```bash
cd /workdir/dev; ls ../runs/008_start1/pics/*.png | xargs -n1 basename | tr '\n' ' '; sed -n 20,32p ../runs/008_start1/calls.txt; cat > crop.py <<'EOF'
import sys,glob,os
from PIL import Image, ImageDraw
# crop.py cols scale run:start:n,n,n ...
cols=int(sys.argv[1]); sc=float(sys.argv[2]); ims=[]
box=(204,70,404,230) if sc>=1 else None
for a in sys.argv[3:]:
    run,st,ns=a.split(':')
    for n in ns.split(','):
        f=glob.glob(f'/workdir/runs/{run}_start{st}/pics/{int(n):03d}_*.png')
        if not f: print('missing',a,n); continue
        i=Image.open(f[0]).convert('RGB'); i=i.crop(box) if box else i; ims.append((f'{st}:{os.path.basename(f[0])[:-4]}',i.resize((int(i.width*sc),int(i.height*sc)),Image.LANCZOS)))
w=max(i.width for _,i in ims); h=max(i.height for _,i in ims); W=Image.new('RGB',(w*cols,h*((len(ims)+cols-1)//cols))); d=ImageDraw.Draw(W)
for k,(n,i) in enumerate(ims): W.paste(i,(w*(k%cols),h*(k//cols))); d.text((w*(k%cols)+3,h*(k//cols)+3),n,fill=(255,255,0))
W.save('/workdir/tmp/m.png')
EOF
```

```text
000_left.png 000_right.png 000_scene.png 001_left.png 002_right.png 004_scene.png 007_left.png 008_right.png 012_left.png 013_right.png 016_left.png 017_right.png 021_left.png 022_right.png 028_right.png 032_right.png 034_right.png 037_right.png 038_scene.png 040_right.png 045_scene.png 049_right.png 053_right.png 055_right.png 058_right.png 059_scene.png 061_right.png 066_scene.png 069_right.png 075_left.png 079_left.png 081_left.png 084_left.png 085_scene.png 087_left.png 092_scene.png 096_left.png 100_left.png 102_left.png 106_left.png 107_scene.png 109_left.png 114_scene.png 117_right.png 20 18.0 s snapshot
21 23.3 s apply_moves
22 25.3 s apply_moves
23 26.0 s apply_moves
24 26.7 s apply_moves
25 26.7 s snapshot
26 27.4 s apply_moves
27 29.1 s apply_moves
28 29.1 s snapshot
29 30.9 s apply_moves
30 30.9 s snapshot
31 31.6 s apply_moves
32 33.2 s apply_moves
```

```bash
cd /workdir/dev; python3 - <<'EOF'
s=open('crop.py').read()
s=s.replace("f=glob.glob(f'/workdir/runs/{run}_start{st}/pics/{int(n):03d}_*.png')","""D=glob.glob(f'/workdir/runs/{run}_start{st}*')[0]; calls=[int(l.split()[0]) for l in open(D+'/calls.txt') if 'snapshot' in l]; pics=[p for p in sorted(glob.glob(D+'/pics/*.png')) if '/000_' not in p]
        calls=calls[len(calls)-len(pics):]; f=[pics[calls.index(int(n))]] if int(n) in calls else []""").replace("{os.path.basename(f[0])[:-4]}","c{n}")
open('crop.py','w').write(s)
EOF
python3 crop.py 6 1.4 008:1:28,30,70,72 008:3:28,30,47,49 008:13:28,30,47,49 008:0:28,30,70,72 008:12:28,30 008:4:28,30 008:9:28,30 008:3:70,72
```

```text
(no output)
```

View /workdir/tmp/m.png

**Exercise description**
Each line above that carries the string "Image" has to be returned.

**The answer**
from PIL import Image, ImageDraw
        i=Image.open(f[0]).convert('RGB'); i=i.crop(box) if box else i; ims.append((f'{st}:{os.path.basename(f[0])[:-4]}',i.resize((int(i.width*sc),int(i.height*sc)),Image.LANCZOS)))
w=max(i.width for _,i in ims); h=max(i.height for _,i in ims); W=Image.new('RGB',(w*cols,h*((len(ims)+cols-1)//cols))); d=ImageDraw.Draw(W)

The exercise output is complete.